Solution apportée par la Cour de cassation :
Non. La Cour de cassation rappelle que la Constitution reste supérieure aux engagements internationaux dans l’ordre interne. Les traités internationaux ne peuvent prévaloir sur la Constitution.

Motifs :

  1. Primauté de la Constitution : La Constitution est la norme suprême dans l’ordre juridique interne français. Aucune norme internationale ne peut la remettre en cause dans cet ordre.
  2. Article 55 de la Constitution : Cet article accorde aux traités internationaux une autorité supérieure à celle des lois, mais ne s’applique pas à la Constitution elle-même.

Conclusion :
L’arrêt Fraisse, en complément de l’arrêt Sarran rendu par le Conseil d’État en 1998, réaffirme la position des juridictions françaises selon laquelle la Constitution est la norme suprême en France. Cette décision marque un point d’ancrage dans la doctrine française de la hiérarchie des normes, en maintenant la primauté de la Constitution même face aux traités internationaux.

Portée et influence :
Cet arrêt est fondamental dans la hiérarchie des normes en droit français. Il établit clairement que, bien que la France respecte les engagements internationaux, la Constitution conserve une place intouchable dans l’ordre juridique interne. Ce principe limite l’influence directe des normes internationales lorsqu’elles sont contraires à la Constitution.

Références :

  • Article 55 de la Constitution française (1958) : Donne une autorité supérieure aux traités internationaux par rapport aux lois, sous certaines conditions.
  • Arrêt Sarran (Conseil d’État, 1998) : Première affirmation par une juridiction française de la primauté de la Constitution sur les traités internationaux.

 

Questions fréquentes sur la Primauté de la Constitution française sur les traités internationaux

Qu’est-ce que la primauté de la Constitution française sur les traités internationaux ?

La primauté de la Constitution française signifie que la Constitution a une position supérieure dans la hiérarchie des normes du système juridique français, surpassant même les traités internationaux. En cas de conflit, la Constitution prévaut sur tout autre texte.

Quel est le rôle du président de la République dans les traités internationaux ?

Conformément à l’article 52 de la Constitution, le président de la République a le pouvoir de négocier et de ratifier les traités internationaux. Cependant, ces traités doivent passer par un contrôle de constitutionnalité pour garantir leur conformité avec la Constitution avant ratification.

Quel est le rôle du Conseil constitutionnel dans le contrôle des traités internationaux ?

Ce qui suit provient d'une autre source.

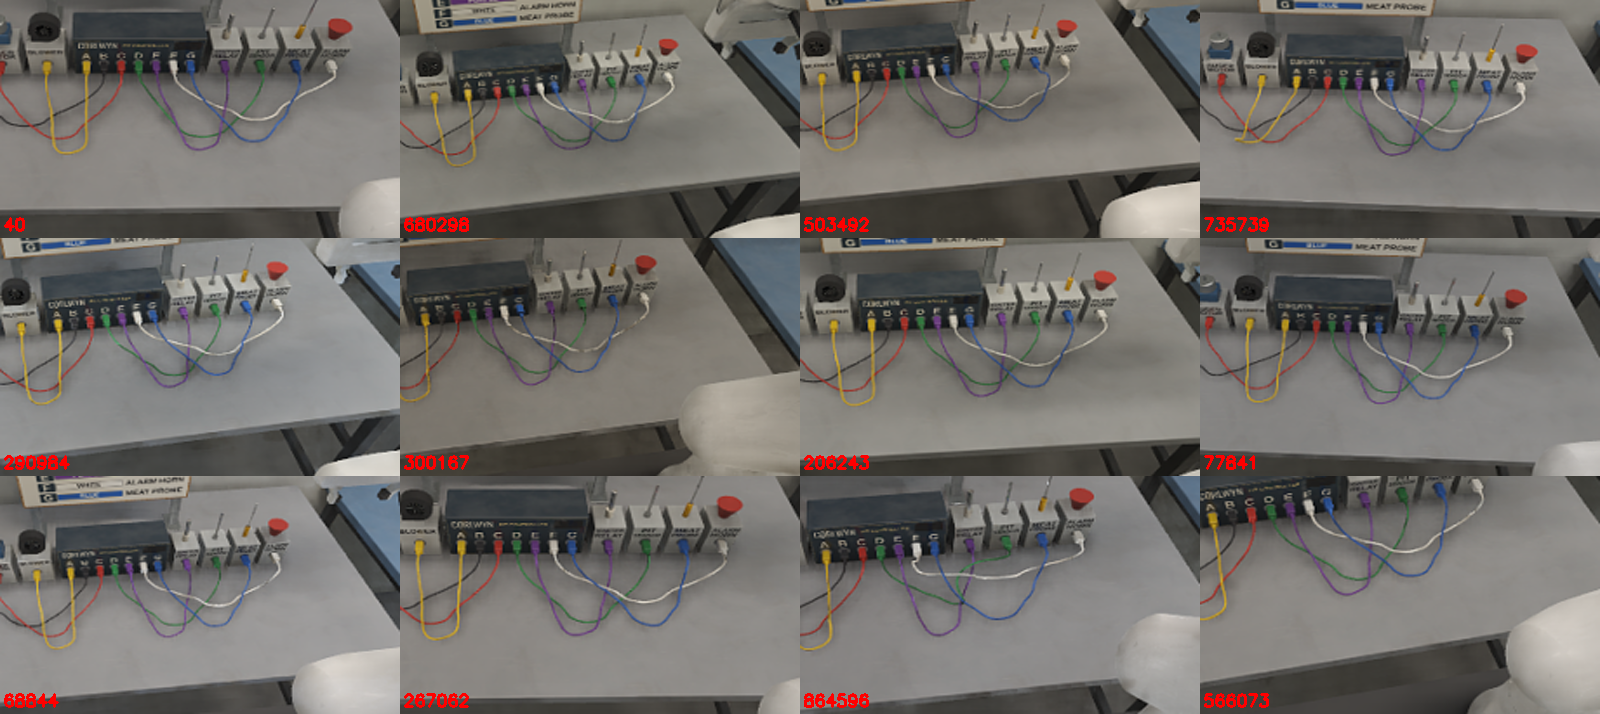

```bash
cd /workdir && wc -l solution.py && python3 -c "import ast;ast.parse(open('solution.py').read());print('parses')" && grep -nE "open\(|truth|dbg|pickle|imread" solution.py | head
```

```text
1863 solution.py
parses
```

Le Conseil constitutionnel vérifie la compatibilité des traités internationaux avec la Constitution lorsqu’il est saisi, conformément à l’article 54. Si un traité est jugé incompatible avec la Constitution, la France doit soit réviser la Constitution, soit renoncer à ratifier le traité.

Quelle est la relation entre l’article 55 de la Constitution et la supériorité des traités sur les lois ?

L’article 55 stipule que les traités internationaux ratifiés ont une autorité supérieure à celle des lois nationales. Toutefois, cette supériorité ne s’applique pas à la Constitution, qui reste la norme suprême en France.

Quelles sont les décisions jurisprudentielles importantes concernant la primauté constitutionnelle ?

Les arrêts Sarran (du Conseil d’État) et Fraisse (de la Cour de cassation) sont des décisions majeures qui confirment que la Constitution est la norme suprême, même par rapport aux traités internationaux ratifiés. Ces arrêts illustrent la position constante de la France en matière de hiérarchie des normes.

Quelles tensions existent entre le droit français et les juridictions internationales ?

Le droit français, qui accorde une primauté à la Constitution, entre en conflit avec certaines juridictions internationales, comme la Cour de justice de l’Union européenne (CJUE) et la Cour européenne des droits de l’homme (CEDH), qui prônent la suprématie des normes internationales, même sur les constitutions nationales.

Comment le droit français conçoit-il la relation entre l’ordre juridique national et international ?

Le droit français adopte une conception dualiste, selon laquelle l’ordre juridique national et l’ordre international sont distincts et coexistent indépendamment. Contrairement à une approche moniste, le droit international ne prime pas directement sur le droit national, surtout pas sur la Constitution.